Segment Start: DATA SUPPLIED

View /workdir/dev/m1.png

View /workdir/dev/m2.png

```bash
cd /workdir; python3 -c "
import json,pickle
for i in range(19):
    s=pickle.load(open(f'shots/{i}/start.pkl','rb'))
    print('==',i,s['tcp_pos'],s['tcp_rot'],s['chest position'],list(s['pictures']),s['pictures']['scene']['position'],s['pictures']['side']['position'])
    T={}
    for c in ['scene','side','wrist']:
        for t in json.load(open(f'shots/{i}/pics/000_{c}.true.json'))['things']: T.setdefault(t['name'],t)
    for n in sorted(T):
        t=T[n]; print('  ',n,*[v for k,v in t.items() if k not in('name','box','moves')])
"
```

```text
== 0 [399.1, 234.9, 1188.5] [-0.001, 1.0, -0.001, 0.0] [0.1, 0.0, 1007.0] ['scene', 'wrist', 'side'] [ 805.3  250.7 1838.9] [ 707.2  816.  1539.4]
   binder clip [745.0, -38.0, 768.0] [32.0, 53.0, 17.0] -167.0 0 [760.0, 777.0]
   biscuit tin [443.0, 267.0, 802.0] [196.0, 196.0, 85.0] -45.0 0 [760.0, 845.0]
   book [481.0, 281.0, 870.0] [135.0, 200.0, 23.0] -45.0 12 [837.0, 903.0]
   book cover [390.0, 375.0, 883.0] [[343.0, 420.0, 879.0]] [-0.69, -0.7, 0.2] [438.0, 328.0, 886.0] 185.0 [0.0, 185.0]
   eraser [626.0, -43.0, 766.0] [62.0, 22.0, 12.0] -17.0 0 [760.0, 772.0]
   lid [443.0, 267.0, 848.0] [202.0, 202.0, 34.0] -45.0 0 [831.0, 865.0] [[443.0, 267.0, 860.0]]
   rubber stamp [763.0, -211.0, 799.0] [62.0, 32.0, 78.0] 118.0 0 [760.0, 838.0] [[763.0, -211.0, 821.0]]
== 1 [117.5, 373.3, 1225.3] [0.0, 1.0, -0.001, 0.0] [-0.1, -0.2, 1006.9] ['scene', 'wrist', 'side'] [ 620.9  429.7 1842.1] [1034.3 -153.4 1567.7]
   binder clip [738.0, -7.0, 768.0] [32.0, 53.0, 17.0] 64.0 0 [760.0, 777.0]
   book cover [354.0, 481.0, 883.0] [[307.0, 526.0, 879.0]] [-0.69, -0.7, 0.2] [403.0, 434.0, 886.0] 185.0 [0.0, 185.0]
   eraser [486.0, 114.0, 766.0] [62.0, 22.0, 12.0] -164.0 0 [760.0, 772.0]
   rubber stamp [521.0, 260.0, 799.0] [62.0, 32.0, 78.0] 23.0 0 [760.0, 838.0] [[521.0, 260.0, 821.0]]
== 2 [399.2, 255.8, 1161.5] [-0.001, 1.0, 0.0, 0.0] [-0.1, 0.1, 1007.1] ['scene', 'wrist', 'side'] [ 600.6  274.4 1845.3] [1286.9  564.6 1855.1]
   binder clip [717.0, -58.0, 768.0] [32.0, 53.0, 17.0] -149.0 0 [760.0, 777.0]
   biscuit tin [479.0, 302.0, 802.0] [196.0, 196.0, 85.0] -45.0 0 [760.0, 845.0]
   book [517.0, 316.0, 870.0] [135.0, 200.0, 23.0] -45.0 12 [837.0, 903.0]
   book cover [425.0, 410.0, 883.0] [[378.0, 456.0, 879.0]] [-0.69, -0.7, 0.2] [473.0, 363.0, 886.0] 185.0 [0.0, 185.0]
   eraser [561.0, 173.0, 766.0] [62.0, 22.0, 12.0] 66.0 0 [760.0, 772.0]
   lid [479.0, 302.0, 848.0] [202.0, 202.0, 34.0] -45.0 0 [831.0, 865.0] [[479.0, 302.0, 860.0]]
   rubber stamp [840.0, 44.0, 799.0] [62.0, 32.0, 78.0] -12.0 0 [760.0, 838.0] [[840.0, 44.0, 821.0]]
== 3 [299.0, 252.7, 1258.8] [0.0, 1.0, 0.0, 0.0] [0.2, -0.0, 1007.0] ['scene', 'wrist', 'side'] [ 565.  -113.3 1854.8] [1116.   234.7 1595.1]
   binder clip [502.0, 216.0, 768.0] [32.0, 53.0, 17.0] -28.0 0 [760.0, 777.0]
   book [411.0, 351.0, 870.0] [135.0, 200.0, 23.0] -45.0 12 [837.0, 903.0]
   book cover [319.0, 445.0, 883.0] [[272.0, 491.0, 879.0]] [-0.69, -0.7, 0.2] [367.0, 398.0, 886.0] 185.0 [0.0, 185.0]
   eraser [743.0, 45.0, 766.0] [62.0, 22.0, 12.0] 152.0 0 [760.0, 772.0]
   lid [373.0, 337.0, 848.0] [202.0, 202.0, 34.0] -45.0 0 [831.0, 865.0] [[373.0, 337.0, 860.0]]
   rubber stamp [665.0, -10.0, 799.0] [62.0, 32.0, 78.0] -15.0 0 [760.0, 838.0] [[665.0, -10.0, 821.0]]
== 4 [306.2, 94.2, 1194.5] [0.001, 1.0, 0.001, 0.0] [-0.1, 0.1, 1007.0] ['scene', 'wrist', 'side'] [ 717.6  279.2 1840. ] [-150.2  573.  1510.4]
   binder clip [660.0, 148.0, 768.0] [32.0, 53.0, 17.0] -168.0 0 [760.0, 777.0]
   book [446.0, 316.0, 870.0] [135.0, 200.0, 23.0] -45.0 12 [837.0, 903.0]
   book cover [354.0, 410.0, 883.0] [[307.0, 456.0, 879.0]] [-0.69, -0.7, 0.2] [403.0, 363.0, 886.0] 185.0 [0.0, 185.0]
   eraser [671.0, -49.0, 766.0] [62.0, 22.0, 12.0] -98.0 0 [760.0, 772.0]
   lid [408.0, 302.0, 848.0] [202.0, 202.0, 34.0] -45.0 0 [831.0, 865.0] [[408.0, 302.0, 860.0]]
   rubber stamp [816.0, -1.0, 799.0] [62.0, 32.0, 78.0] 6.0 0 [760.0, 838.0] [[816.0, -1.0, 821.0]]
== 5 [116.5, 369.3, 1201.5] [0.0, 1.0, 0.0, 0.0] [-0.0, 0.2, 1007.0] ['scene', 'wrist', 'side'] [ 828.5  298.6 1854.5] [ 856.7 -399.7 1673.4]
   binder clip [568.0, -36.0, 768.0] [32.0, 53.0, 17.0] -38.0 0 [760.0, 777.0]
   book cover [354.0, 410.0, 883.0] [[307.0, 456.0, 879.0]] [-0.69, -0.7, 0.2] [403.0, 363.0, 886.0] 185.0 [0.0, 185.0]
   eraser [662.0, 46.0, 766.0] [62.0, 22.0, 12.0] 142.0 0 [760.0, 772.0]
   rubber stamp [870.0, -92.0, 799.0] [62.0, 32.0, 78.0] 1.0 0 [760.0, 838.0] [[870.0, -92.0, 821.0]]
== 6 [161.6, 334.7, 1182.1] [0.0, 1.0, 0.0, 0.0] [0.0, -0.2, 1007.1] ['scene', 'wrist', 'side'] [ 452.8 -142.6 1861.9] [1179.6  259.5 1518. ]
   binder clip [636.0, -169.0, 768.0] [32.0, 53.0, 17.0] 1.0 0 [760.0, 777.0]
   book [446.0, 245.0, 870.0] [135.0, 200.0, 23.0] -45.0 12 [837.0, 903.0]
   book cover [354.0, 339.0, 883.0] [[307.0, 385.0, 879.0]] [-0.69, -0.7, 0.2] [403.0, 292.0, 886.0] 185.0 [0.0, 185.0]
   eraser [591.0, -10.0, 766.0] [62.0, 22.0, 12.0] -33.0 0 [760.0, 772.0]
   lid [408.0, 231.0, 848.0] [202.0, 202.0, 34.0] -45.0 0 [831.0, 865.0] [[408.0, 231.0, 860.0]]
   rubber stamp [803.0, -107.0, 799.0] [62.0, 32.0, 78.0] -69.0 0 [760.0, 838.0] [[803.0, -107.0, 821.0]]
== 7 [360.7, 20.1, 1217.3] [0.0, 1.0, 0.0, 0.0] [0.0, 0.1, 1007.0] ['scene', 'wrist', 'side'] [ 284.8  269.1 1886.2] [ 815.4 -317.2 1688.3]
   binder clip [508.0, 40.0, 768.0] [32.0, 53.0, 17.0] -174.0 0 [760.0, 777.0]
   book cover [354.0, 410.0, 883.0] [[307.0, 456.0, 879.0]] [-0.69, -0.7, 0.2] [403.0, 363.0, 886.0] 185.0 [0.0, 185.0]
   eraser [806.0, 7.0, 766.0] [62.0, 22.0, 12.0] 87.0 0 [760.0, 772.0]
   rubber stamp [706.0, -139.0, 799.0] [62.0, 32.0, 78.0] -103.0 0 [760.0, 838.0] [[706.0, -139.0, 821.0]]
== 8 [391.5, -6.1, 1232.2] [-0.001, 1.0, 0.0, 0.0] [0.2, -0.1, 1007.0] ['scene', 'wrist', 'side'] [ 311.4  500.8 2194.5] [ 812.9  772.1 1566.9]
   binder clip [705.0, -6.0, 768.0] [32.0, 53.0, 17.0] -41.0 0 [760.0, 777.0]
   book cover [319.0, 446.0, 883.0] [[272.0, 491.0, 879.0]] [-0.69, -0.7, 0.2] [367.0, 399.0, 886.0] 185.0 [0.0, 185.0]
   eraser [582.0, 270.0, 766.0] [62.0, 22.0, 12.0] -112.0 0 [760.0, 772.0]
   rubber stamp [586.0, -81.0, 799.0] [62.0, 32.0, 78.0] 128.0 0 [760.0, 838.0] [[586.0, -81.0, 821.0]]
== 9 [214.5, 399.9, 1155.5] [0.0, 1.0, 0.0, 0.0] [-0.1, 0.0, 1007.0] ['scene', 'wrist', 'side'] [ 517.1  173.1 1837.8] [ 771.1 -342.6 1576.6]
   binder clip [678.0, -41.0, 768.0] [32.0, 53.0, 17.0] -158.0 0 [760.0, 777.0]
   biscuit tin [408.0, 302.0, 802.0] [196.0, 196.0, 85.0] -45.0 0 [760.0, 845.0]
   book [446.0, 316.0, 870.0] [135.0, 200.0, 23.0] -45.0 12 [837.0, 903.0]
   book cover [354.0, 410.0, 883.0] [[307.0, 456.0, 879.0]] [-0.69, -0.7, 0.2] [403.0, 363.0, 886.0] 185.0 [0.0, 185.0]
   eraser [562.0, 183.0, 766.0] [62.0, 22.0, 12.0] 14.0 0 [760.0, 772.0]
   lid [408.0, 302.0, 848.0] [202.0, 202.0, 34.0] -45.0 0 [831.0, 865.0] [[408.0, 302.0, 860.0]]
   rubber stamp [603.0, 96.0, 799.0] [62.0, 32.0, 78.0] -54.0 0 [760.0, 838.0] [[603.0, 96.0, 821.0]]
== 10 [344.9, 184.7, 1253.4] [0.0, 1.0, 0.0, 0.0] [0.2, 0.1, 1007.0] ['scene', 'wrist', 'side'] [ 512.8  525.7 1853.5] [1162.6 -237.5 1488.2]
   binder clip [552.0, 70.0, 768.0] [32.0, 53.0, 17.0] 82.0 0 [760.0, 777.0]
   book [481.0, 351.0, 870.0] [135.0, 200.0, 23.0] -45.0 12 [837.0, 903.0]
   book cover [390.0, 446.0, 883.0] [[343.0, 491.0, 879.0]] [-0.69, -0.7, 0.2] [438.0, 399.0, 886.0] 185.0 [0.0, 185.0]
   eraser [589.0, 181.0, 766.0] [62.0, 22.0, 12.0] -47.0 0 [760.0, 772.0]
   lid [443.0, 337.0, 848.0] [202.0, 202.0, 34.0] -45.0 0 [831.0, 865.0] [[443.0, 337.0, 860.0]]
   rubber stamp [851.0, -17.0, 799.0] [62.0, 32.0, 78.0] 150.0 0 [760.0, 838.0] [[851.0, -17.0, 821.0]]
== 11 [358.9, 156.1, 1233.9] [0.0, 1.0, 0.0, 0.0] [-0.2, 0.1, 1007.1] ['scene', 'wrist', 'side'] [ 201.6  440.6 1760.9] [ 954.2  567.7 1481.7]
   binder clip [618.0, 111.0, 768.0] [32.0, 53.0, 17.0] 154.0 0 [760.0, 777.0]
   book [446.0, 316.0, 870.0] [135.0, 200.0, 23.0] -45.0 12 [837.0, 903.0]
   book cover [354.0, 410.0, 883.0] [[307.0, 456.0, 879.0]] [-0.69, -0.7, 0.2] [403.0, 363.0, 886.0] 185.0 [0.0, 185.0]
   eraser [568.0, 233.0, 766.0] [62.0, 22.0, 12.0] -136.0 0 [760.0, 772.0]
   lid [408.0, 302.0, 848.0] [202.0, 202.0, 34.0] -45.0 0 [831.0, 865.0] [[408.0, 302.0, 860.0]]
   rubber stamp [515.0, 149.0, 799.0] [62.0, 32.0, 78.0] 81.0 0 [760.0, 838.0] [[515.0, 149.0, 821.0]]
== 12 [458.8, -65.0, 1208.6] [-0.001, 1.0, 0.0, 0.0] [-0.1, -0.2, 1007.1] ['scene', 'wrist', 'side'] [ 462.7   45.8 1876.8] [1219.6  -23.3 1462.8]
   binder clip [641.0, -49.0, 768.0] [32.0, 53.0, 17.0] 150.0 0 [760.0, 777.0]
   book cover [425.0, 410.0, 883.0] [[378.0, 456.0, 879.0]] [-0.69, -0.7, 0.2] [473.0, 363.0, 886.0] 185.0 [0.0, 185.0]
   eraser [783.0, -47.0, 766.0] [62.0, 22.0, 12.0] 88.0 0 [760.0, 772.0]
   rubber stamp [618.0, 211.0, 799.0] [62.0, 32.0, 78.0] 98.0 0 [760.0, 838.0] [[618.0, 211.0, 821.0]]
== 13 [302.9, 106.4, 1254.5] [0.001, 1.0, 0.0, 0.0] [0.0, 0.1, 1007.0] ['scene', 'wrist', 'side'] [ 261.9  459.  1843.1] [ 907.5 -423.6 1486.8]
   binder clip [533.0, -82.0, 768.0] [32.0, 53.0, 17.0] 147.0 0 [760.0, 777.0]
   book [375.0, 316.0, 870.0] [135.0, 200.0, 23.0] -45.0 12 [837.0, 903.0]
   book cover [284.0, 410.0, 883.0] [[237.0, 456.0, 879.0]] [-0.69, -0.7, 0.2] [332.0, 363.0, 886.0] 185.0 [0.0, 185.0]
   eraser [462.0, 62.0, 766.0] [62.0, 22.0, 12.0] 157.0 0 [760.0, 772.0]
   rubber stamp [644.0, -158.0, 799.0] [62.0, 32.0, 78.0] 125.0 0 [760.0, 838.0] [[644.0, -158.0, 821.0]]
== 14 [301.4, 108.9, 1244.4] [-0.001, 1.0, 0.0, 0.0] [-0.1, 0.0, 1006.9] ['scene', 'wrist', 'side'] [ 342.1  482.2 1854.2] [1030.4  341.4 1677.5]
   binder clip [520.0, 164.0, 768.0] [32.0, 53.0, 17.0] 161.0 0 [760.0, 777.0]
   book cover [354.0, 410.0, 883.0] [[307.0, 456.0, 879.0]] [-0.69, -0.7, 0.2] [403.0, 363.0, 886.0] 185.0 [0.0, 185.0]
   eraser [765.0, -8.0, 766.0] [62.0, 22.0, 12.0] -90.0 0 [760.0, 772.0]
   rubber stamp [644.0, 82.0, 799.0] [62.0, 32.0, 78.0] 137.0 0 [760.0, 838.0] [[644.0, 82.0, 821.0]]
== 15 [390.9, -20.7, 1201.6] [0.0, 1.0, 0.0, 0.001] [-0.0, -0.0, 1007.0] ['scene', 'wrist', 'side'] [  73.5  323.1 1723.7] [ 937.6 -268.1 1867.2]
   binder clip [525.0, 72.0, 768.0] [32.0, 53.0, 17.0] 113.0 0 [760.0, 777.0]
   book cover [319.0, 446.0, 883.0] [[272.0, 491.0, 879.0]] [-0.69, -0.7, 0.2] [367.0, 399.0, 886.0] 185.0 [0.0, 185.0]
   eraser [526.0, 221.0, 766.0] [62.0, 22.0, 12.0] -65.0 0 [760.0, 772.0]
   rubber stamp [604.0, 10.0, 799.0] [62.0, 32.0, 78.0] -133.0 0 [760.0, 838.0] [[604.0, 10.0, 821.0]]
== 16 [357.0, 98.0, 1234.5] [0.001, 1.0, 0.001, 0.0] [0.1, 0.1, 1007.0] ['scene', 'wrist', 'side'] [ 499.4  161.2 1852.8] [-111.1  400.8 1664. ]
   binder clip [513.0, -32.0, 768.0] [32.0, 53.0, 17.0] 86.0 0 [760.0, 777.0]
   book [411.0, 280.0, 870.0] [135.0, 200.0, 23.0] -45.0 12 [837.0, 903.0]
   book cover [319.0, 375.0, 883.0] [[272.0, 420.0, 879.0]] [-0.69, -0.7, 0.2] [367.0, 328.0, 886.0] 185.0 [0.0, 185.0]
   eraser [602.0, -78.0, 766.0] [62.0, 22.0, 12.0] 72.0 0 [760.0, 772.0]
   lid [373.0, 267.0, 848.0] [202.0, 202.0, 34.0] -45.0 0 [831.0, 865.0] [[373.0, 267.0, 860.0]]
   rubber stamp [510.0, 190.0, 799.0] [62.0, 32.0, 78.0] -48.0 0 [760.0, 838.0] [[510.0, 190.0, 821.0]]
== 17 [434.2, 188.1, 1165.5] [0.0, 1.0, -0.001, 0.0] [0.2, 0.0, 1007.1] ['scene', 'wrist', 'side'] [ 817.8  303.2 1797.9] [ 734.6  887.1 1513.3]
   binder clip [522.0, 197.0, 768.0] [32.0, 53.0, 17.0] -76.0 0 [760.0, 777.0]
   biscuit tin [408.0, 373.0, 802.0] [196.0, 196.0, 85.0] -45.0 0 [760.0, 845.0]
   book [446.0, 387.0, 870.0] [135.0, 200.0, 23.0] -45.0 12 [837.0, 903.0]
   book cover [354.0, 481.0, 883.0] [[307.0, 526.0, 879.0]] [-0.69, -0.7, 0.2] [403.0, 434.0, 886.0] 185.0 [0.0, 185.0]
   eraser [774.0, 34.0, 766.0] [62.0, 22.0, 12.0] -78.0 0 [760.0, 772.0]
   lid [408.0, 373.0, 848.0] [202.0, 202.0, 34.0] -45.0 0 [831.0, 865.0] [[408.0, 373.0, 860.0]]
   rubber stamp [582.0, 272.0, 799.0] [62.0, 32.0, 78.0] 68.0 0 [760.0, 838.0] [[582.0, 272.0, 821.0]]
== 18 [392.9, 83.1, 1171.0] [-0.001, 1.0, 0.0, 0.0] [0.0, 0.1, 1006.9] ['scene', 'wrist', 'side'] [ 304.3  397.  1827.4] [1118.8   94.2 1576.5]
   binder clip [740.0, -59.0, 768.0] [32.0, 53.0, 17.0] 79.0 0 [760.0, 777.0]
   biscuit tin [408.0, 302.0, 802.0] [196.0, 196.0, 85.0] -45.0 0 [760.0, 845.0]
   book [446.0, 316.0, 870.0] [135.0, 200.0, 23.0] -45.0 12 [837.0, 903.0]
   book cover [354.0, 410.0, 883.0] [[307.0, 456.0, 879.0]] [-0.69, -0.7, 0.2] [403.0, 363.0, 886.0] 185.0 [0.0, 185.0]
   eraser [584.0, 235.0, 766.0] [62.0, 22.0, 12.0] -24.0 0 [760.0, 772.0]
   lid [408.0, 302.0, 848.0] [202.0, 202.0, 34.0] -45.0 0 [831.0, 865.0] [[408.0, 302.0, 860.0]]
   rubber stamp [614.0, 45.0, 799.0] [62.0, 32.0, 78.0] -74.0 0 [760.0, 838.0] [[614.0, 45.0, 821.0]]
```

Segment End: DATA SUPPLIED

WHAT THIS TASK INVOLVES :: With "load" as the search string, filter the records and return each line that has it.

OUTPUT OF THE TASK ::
    s=pickle.load(open(f'shots/{i}/start.pkl','rb'))
        for t in json.load(open(f'shots/{i}/pics/000_{c}.true.json'))['things']: T.setdefault(t['name'],t)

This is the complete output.